Isaac Freitas, 11/16/18

What’s the difference between the right amount of ketchup on a burger and too much or too little? One might think they could just eyeball what is right, but when it comes to large quantities of burgers, a specific measurable process would be needed to define what is or is not abnormal.  For those of us not making hamburgers, the same principles apply to figuring out whether a difference in any two or more groups is statistically significant.  These principles can be applied in any industry including the adult beverage industry where the origins of statistical significance found root.

To understand statistical significance, one needs to understand the origins of Student’s t-distribution and the t-statistic. William Sealy Gosset was a young statistician working at the Guinness brewery in Dublin in the early 20th Century (link). Gosset figured out that determining the resin content in small sample batches of hops could be used to infer the resin content of the whole batch. By taking just a few samples, he eventually came up with the t-statistic which allow for the comparison of sample means and population means.  The t-statistic takes into account how greater accuracy is gained from using increased numbers of observations in samples. Guinness was worried about giving up proprietary trade secrets, but eventually allowed Gosset to publish his work on the t-statistic pseudonymously as “Student’s t- distribution” regularly found in introductory statistics as tables to be used with the t-test.

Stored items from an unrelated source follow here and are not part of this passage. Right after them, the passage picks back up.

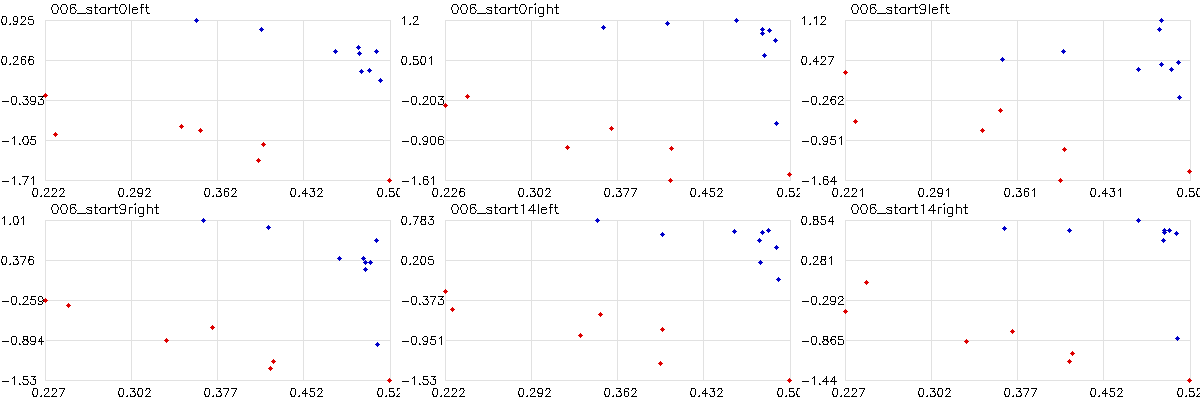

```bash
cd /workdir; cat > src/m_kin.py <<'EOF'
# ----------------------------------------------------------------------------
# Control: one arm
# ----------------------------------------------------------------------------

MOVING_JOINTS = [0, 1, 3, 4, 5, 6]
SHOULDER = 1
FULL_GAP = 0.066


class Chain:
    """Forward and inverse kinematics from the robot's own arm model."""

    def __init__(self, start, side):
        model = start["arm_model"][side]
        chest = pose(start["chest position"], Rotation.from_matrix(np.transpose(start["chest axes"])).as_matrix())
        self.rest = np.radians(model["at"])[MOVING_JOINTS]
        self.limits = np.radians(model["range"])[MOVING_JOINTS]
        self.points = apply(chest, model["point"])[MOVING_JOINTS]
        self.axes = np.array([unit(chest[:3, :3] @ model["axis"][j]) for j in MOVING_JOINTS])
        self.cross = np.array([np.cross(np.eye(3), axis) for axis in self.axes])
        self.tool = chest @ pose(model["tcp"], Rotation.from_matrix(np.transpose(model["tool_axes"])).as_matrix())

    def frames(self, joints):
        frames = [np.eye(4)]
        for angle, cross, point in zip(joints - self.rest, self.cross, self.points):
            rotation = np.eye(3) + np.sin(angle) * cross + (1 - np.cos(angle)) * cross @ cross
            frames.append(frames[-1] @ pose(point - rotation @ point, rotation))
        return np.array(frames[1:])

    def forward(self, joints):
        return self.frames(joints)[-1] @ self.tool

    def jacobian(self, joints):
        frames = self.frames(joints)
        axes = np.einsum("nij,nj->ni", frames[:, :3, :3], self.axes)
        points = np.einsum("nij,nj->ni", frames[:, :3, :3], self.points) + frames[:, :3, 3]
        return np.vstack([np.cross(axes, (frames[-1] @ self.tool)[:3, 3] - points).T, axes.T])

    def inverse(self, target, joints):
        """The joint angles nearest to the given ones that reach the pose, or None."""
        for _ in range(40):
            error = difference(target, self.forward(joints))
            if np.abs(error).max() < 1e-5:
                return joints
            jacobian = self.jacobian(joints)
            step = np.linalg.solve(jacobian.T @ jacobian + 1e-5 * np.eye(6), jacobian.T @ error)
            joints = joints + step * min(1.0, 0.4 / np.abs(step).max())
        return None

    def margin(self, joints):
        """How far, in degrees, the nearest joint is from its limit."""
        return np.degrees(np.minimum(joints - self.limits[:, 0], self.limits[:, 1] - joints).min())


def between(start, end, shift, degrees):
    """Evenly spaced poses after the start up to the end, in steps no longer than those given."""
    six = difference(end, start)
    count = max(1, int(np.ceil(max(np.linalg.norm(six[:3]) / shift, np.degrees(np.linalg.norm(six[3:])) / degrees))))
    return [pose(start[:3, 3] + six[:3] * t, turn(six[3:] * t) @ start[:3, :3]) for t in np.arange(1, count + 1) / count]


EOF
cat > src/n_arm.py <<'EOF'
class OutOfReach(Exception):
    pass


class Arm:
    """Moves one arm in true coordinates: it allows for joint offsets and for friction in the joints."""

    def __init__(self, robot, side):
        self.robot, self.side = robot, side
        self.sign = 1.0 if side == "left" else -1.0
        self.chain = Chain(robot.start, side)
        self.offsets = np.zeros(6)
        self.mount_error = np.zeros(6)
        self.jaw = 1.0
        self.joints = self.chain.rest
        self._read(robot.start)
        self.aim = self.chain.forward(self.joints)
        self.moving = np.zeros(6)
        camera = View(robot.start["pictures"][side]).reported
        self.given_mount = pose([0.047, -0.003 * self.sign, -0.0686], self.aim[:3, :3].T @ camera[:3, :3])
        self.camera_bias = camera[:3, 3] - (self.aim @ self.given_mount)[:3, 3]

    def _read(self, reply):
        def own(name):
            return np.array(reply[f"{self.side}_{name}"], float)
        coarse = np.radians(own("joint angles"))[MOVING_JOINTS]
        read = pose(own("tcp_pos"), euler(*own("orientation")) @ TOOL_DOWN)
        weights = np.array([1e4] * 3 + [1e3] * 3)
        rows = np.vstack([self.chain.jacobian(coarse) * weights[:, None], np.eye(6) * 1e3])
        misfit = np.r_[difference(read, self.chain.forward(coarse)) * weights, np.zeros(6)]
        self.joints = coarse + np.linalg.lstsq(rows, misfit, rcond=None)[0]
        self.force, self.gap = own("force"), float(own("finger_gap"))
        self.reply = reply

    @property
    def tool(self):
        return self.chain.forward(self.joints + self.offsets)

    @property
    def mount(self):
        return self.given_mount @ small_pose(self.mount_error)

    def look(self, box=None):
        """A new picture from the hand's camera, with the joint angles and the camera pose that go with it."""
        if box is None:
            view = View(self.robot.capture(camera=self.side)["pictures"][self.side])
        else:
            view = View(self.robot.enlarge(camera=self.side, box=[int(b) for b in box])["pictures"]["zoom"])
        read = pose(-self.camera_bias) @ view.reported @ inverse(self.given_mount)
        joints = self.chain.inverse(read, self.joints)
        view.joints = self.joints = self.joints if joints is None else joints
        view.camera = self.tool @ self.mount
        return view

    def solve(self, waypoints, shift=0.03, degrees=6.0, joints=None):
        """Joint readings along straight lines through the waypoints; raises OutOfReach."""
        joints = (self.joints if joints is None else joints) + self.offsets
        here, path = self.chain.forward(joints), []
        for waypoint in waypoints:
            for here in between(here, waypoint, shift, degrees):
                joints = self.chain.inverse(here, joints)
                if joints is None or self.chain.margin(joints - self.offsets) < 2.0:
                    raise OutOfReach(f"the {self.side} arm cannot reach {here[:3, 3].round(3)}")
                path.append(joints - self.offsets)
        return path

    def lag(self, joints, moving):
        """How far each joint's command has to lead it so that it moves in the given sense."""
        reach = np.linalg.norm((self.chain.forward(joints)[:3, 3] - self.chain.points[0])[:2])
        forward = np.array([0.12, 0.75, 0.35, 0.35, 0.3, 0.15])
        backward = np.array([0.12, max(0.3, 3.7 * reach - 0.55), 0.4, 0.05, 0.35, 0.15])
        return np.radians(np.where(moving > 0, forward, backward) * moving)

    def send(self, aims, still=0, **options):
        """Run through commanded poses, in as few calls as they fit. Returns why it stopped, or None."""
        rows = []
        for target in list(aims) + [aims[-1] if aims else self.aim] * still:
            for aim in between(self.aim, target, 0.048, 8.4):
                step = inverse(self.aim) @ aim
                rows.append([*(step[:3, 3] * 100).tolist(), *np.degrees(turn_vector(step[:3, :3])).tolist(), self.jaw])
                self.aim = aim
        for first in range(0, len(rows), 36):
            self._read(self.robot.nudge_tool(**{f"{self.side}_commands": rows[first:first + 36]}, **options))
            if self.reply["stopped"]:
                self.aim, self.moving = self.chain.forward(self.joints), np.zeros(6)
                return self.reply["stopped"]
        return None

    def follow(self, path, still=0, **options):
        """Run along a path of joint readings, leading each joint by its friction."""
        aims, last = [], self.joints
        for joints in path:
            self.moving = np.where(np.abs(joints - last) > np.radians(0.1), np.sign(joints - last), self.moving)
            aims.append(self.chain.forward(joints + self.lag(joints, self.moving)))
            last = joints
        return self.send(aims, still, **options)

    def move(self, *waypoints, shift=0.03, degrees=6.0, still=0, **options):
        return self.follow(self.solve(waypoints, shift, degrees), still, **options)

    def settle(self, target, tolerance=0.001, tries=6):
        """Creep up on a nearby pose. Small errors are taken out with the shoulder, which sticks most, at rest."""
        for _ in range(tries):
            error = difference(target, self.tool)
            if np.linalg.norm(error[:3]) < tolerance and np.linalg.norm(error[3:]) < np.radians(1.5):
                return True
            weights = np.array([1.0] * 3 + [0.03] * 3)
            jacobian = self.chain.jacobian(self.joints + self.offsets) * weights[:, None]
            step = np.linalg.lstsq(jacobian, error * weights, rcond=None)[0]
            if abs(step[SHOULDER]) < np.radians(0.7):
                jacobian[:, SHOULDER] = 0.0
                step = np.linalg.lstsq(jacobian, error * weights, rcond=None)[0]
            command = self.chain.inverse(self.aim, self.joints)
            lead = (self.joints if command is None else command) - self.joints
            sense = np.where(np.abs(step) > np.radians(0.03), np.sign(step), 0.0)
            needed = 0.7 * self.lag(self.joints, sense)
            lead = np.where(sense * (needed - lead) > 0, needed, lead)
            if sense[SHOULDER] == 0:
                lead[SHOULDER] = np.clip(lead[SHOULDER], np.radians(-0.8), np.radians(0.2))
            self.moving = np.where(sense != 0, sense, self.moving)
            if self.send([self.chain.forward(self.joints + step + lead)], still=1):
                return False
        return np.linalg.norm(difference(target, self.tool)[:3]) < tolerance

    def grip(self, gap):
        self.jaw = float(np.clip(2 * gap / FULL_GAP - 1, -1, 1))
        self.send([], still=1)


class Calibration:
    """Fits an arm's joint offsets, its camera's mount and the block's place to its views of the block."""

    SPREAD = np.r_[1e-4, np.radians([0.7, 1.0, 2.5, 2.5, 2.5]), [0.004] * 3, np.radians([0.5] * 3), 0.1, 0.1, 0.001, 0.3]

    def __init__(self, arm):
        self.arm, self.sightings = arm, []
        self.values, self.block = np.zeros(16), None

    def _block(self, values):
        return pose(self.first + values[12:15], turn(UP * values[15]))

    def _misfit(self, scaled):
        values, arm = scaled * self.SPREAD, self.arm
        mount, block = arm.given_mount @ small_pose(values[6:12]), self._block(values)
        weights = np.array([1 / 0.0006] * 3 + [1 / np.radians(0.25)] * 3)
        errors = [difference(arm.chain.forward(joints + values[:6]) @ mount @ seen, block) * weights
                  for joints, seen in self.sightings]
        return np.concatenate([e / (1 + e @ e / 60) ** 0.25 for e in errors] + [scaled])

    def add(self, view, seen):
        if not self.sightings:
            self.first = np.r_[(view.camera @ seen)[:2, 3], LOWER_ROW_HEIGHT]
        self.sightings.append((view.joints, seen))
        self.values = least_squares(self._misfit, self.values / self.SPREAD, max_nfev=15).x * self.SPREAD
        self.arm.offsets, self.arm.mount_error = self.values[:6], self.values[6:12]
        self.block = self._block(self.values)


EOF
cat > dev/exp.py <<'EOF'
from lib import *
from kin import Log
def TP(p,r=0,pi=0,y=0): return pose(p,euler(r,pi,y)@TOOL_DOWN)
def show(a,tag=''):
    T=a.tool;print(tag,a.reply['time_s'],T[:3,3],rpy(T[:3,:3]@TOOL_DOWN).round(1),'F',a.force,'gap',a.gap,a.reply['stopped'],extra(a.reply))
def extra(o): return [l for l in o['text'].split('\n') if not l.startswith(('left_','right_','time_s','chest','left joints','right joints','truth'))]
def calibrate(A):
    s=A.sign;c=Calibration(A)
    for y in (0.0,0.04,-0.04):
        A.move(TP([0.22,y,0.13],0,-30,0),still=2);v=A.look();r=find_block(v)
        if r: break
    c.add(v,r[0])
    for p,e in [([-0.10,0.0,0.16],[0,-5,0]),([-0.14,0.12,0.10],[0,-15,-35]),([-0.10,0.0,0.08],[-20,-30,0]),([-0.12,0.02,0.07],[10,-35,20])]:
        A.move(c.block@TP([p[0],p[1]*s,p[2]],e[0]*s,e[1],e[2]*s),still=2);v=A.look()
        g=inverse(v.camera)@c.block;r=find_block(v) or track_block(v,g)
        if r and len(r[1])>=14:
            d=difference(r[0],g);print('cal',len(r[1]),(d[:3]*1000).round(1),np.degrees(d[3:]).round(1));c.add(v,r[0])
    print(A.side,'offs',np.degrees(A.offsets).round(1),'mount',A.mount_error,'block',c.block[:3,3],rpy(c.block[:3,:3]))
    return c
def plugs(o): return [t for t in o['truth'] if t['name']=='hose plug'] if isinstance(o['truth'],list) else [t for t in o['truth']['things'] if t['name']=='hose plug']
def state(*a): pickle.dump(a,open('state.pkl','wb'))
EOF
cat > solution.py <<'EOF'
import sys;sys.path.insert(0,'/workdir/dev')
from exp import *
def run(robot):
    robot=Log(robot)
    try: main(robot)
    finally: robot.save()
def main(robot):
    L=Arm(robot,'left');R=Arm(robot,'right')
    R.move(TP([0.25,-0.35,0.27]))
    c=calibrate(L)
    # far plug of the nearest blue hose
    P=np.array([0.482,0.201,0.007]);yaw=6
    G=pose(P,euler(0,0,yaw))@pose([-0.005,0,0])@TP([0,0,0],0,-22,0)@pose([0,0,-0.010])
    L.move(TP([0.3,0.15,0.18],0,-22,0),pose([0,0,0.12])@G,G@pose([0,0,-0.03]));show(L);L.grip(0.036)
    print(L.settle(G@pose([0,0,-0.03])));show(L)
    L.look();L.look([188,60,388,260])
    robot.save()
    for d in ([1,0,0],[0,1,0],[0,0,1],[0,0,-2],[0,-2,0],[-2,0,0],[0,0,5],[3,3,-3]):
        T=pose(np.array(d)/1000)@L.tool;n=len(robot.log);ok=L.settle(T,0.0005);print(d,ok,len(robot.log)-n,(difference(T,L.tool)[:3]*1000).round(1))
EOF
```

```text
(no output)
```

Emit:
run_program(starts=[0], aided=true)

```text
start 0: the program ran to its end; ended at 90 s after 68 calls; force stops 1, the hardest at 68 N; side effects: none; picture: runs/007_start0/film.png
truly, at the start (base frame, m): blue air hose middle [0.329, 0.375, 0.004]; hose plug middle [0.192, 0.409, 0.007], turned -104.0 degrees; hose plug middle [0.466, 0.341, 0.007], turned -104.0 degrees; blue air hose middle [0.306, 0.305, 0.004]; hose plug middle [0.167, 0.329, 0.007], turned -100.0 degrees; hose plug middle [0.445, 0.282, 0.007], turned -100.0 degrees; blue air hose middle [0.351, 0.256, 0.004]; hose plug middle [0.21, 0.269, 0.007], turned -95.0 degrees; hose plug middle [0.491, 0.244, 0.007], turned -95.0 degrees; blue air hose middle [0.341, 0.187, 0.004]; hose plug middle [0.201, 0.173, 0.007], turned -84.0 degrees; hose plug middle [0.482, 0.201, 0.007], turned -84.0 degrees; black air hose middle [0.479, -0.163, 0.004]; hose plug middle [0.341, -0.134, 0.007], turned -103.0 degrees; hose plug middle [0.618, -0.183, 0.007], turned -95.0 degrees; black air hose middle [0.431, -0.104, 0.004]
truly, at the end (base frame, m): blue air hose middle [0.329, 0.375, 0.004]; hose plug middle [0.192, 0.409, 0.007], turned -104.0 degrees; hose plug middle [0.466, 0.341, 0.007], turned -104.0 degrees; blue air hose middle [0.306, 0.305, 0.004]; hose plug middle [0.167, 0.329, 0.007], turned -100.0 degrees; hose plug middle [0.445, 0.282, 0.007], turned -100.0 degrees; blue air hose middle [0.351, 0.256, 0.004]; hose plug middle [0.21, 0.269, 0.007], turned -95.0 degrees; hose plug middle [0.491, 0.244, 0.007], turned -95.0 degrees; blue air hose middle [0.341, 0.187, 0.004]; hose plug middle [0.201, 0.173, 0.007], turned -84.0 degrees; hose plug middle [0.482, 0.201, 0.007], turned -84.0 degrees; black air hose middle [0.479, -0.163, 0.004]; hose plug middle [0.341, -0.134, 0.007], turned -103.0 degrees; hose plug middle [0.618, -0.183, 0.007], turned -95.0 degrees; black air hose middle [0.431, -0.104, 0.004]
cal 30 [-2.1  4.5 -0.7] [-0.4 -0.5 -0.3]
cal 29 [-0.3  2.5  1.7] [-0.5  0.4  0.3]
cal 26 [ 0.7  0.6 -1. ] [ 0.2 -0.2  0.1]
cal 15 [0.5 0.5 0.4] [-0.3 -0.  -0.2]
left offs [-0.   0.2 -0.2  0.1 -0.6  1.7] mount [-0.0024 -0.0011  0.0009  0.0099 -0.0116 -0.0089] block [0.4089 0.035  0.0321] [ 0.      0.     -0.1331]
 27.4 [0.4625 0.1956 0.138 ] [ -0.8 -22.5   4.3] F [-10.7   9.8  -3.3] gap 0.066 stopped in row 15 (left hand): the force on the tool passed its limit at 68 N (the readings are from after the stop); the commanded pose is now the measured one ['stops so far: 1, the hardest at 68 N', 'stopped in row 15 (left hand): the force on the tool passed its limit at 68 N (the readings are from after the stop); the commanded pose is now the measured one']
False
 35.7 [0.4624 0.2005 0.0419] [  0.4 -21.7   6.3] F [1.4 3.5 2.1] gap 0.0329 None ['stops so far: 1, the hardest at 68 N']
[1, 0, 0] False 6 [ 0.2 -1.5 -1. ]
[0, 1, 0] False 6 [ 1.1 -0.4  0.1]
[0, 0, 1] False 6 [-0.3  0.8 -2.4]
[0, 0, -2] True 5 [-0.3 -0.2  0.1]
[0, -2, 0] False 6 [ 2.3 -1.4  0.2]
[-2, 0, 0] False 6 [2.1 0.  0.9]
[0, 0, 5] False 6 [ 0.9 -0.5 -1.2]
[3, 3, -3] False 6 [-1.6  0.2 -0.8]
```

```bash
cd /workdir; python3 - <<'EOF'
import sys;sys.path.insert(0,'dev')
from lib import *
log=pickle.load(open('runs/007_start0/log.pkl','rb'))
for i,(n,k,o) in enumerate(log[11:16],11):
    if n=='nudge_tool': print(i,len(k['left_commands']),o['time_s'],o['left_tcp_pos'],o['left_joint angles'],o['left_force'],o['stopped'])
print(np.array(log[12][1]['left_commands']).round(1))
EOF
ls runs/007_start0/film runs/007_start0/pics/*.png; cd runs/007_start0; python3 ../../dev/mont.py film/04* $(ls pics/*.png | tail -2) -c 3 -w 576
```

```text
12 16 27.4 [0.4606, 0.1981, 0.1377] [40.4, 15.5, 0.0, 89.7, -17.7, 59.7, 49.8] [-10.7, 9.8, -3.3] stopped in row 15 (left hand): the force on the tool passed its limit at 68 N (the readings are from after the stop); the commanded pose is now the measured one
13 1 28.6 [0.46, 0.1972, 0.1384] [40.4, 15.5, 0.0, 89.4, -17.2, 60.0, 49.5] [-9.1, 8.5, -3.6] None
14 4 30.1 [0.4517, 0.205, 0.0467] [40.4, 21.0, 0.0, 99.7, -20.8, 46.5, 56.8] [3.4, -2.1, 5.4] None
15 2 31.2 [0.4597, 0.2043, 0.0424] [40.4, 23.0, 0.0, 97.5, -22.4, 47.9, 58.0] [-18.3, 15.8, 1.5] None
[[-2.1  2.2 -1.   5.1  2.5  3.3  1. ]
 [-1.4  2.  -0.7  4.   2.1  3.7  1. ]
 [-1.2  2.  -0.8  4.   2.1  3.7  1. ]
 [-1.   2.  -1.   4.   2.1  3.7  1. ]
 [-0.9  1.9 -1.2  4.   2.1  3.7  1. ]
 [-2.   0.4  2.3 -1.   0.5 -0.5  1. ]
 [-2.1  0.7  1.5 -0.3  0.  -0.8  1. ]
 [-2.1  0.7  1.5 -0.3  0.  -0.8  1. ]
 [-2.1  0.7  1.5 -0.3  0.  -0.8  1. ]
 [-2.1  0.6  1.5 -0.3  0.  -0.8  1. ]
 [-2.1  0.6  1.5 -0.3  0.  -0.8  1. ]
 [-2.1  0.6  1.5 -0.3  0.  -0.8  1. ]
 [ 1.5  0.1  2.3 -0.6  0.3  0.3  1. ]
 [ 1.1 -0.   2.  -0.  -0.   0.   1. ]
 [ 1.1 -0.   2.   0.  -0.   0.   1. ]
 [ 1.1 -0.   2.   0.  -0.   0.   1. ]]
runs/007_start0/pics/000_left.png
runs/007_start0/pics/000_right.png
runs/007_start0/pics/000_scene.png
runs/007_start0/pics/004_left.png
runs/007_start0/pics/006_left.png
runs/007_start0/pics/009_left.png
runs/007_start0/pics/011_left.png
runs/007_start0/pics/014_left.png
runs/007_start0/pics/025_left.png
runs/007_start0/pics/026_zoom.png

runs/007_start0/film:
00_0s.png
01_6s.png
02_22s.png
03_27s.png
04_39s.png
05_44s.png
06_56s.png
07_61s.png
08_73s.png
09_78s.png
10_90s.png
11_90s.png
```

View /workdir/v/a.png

Student’s t-distribution inspired other statisticians like R.A. Fisher who later came up with several variations and started the infamous obsession with setting the measurement of significance at “0.05”. Statistical significance measures, generally noted as p-values as they represent proportion of the area under the distribution’s curve, are noted as decimals between zero and one. If comparing two samples to see whether there is a significant difference, larger p-values indicate that there does not appear to be a great difference between the two samples. A small p-value indicates that a significant difference is more likely. Fisher took the t-distribution tables and adapted them. He chose to note the thresholds for significance with t-statistics by designating how many observations in samples are needed with which t-statistic score to reach 0.05 and 0.01 p-value levels for significance. His choices have defined the minimum basic standards for detailing statistical significance for the t-test and other significance tests developed later. The choice of 0.05 as the minimal level was made arbitrarily, and has caused headaches due to inappropriate adoption of this standard in areas where a stricter standard for significance matters.

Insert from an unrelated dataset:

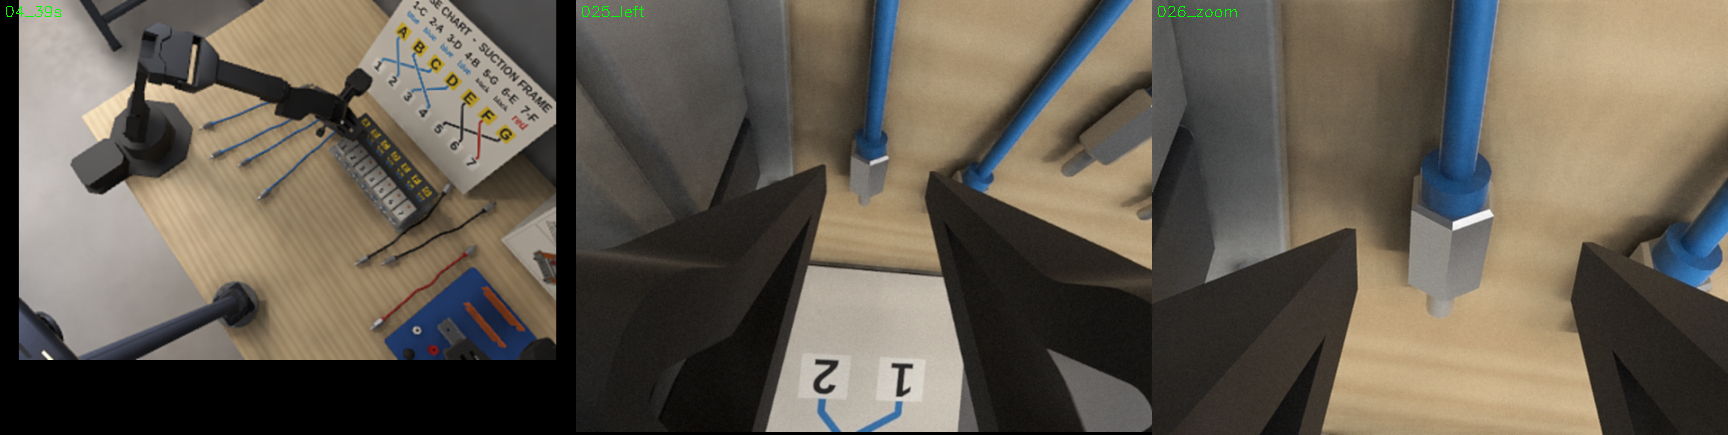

Modern statisticians have developed numerous additional measures to apply statistical significance tests to find p-values from the venerable t-test to ANOVA tests and to the many forms of regression. Students are often taught and told the basic techniques. It’s no surprise that many of them go into the world naively applying these standards when lesser or greater levels may be more appropriate.

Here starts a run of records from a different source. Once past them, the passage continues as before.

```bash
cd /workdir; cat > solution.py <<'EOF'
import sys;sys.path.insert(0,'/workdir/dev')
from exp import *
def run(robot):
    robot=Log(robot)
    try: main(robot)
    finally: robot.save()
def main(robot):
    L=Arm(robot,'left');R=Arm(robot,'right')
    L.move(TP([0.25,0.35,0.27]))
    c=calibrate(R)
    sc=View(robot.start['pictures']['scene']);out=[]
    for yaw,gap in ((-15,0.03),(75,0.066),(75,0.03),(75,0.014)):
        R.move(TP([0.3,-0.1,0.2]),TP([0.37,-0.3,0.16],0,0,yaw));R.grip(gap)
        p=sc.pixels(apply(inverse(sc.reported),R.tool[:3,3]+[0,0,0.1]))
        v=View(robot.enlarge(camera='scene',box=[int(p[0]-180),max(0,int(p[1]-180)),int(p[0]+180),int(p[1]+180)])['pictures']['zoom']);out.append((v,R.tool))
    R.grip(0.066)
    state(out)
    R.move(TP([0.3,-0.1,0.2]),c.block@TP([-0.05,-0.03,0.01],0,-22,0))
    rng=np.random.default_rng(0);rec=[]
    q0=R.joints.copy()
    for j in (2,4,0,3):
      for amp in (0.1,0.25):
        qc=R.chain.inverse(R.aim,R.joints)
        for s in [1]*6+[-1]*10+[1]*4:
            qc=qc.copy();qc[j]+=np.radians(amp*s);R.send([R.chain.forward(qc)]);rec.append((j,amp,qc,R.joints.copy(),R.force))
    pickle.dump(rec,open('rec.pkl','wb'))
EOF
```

While the arbitrary selection of 0.05 and 0.01 as common thresholds below which a p-value indicates statistical signification is random, researchers need to be confident they are providing good guidance with their statistics. With greater familiarity in their field, economists, sociologists, health researchers, and other quantitative data analysts can recognize the tradeoff of greater accuracy versus the expediency and efficiency of smaller sample sizes. An expert in any given field can be expected to know and implement best practices. So next time you’re at the bar, raise a glass of Guinness that inspired the revolutionary idea of statistical significance.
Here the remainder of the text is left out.